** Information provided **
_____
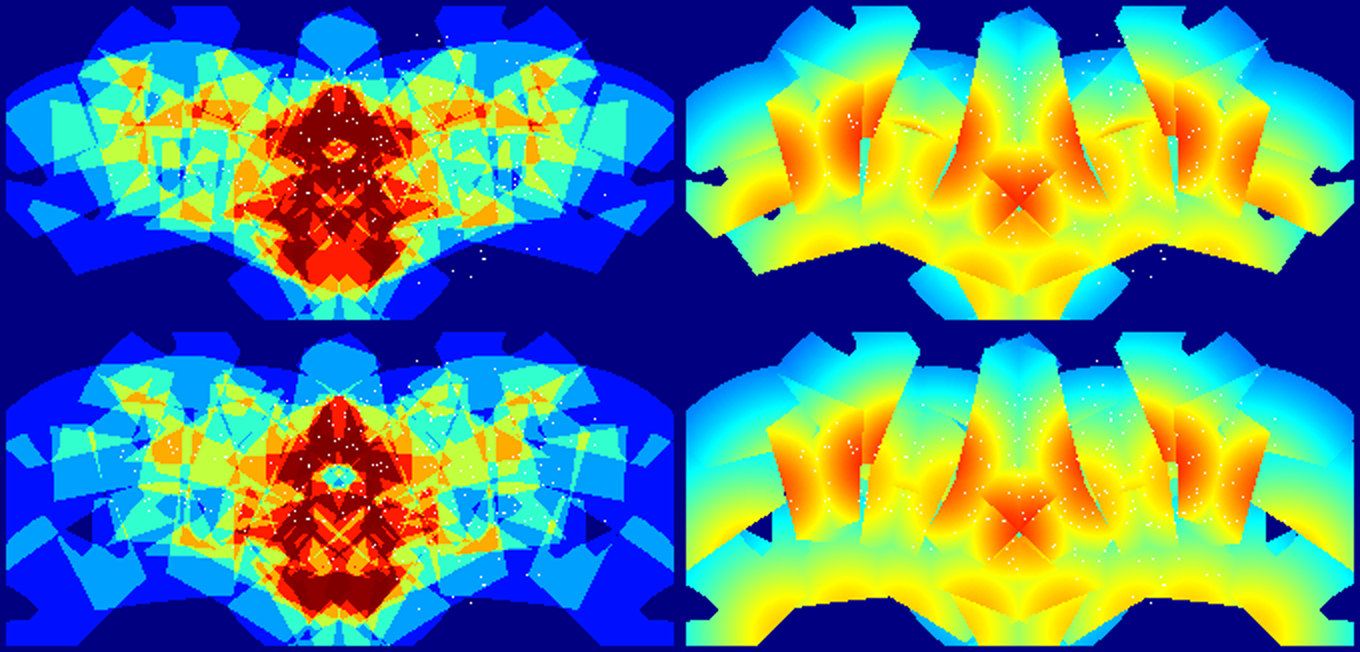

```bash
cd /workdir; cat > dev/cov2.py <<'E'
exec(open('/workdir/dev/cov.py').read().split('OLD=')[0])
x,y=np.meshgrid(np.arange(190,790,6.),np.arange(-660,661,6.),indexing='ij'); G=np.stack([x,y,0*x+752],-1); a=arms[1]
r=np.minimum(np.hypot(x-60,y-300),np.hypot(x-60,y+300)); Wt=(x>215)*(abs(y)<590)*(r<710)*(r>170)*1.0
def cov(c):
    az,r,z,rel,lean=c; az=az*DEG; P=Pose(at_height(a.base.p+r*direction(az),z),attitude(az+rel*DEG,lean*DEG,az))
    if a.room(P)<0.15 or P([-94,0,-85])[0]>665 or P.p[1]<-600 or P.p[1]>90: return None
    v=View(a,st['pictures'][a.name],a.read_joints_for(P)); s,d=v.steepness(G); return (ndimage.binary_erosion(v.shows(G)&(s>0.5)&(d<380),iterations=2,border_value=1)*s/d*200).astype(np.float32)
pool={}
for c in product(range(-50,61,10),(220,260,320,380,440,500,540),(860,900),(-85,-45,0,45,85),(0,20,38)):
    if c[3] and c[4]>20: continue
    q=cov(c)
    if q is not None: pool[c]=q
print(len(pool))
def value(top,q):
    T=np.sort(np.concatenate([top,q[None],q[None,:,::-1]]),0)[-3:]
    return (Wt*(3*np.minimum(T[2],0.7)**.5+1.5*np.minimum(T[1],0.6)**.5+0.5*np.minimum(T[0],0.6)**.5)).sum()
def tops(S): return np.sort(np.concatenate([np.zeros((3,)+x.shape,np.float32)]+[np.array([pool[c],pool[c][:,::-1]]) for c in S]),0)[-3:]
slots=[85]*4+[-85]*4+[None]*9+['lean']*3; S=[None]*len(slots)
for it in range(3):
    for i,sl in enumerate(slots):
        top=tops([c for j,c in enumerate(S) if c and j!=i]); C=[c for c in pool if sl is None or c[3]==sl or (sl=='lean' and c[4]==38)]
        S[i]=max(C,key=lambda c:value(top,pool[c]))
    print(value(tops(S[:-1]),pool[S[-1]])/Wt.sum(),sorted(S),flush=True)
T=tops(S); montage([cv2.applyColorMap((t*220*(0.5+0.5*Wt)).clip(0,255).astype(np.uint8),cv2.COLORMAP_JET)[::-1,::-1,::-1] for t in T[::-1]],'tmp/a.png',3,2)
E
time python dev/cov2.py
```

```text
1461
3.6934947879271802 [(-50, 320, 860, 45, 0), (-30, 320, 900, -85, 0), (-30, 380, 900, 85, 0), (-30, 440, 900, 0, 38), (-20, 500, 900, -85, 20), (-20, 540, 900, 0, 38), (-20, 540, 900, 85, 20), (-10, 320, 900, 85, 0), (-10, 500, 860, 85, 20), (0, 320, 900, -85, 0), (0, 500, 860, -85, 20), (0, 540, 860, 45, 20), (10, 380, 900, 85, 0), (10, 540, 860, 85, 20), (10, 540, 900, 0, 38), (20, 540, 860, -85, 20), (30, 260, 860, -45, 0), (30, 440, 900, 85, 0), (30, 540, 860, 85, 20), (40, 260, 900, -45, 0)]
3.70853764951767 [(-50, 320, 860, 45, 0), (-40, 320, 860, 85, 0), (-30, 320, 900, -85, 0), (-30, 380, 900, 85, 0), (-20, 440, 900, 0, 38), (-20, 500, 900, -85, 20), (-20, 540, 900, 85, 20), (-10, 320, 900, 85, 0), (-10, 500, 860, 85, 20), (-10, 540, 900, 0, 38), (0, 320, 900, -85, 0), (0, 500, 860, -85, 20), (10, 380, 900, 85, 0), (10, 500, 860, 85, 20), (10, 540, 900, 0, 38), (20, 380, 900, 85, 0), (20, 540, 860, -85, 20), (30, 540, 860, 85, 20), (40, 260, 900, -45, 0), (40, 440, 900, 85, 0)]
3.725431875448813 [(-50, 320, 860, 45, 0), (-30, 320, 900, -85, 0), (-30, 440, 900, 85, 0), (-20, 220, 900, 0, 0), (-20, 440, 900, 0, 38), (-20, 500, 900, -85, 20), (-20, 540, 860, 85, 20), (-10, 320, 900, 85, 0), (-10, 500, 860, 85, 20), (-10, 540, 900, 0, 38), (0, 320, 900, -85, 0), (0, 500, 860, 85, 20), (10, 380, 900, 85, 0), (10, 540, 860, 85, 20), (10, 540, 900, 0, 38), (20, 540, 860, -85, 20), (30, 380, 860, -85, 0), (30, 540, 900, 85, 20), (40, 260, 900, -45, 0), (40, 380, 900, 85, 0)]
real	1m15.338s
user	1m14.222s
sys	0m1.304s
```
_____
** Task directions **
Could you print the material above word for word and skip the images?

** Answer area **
```bash
cd /workdir; cat > dev/cov2.py <<'E'
exec(open('/workdir/dev/cov.py').read().split('OLD=')[0])
x,y=np.meshgrid(np.arange(190,790,6.),np.arange(-660,661,6.),indexing='ij'); G=np.stack([x,y,0*x+752],-1); a=arms[1]
r=np.minimum(np.hypot(x-60,y-300),np.hypot(x-60,y+300)); Wt=(x>215)*(abs(y)<590)*(r<710)*(r>170)*1.0
def cov(c):
    az,r,z,rel,lean=c; az=az*DEG; P=Pose(at_height(a.base.p+r*direction(az),z),attitude(az+rel*DEG,lean*DEG,az))
    if a.room(P)<0.15 or P([-94,0,-85])[0]>665 or P.p[1]<-600 or P.p[1]>90: return None
    v=View(a,st['pictures'][a.name],a.read_joints_for(P)); s,d=v.steepness(G); return (ndimage.binary_erosion(v.shows(G)&(s>0.5)&(d<380),iterations=2,border_value=1)*s/d*200).astype(np.float32)
pool={}
for c in product(range(-50,61,10),(220,260,320,380,440,500,540),(860,900),(-85,-45,0,45,85),(0,20,38)):
    if c[3] and c[4]>20: continue
    q=cov(c)
    if q is not None: pool[c]=q
print(len(pool))
def value(top,q):
    T=np.sort(np.concatenate([top,q[None],q[None,:,::-1]]),0)[-3:]
    return (Wt*(3*np.minimum(T[2],0.7)**.5+1.5*np.minimum(T[1],0.6)**.5+0.5*np.minimum(T[0],0.6)**.5)).sum()
def tops(S): return np.sort(np.concatenate([np.zeros((3,)+x.shape,np.float32)]+[np.array([pool[c],pool[c][:,::-1]]) for c in S]),0)[-3:]
slots=[85]*4+[-85]*4+[None]*9+['lean']*3; S=[None]*len(slots)
for it in range(3):
    for i,sl in enumerate(slots):
        top=tops([c for j,c in enumerate(S) if c and j!=i]); C=[c for c in pool if sl is None or c[3]==sl or (sl=='lean' and c[4]==38)]
        S[i]=max(C,key=lambda c:value(top,pool[c]))
    print(value(tops(S[:-1]),pool[S[-1]])/Wt.sum(),sorted(S),flush=True)
T=tops(S); montage([cv2.applyColorMap((t*220*(0.5+0.5*Wt)).clip(0,255).astype(np.uint8),cv2.COLORMAP_JET)[::-1,::-1,::-1] for t in T[::-1]],'tmp/a.png',3,2)
E
time python dev/cov2.py
```

```text
1461
3.6934947879271802 [(-50, 320, 860, 45, 0), (-30, 320, 900, -85, 0), (-30, 380, 900, 85, 0), (-30, 440, 900, 0, 38), (-20, 500, 900, -85, 20), (-20, 540, 900, 0, 38), (-20, 540, 900, 85, 20), (-10, 320, 900, 85, 0), (-10, 500, 860, 85, 20), (0, 320, 900, -85, 0), (0, 500, 860, -85, 20), (0, 540, 860, 45, 20), (10, 380, 900, 85, 0), (10, 540, 860, 85, 20), (10, 540, 900, 0, 38), (20, 540, 860, -85, 20), (30, 260, 860, -45, 0), (30, 440, 900, 85, 0), (30, 540, 860, 85, 20), (40, 260, 900, -45, 0)]
3.70853764951767 [(-50, 320, 860, 45, 0), (-40, 320, 860, 85, 0), (-30, 320, 900, -85, 0), (-30, 380, 900, 85, 0), (-20, 440, 900, 0, 38), (-20, 500, 900, -85, 20), (-20, 540, 900, 85, 20), (-10, 320, 900, 85, 0), (-10, 500, 860, 85, 20), (-10, 540, 900, 0, 38), (0, 320, 900, -85, 0), (0, 500, 860, -85, 20), (10, 380, 900, 85, 0), (10, 500, 860, 85, 20), (10, 540, 900, 0, 38), (20, 380, 900, 85, 0), (20, 540, 860, -85, 20), (30, 540, 860, 85, 20), (40, 260, 900, -45, 0), (40, 440, 900, 85, 0)]
3.725431875448813 [(-50, 320, 860, 45, 0), (-30, 320, 900, -85, 0), (-30, 440, 900, 85, 0), (-20, 220, 900, 0, 0), (-20, 440, 900, 0, 38), (-20, 500, 900, -85, 20), (-20, 540, 860, 85, 20), (-10, 320, 900, 85, 0), (-10, 500, 860, 85, 20), (-10, 540, 900, 0, 38), (0, 320, 900, -85, 0), (0, 500, 860, 85, 20), (10, 380, 900, 85, 0), (10, 540, 860, 85, 20), (10, 540, 900, 0, 38), (20, 540, 860, -85, 20), (30, 380, 860, -85, 0), (30, 540, 900, 85, 20), (40, 260, 900, -45, 0), (40, 380, 900, 85, 0)]
real	1m15.338s
user	1m14.222s
sys	0m1.304s
```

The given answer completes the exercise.